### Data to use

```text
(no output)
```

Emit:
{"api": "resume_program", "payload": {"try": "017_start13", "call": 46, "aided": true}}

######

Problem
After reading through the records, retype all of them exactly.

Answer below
```text
(no output)
```

Emit:
{"api": "resume_program", "payload": {"try": "017_start13", "call": 46, "aided": true}}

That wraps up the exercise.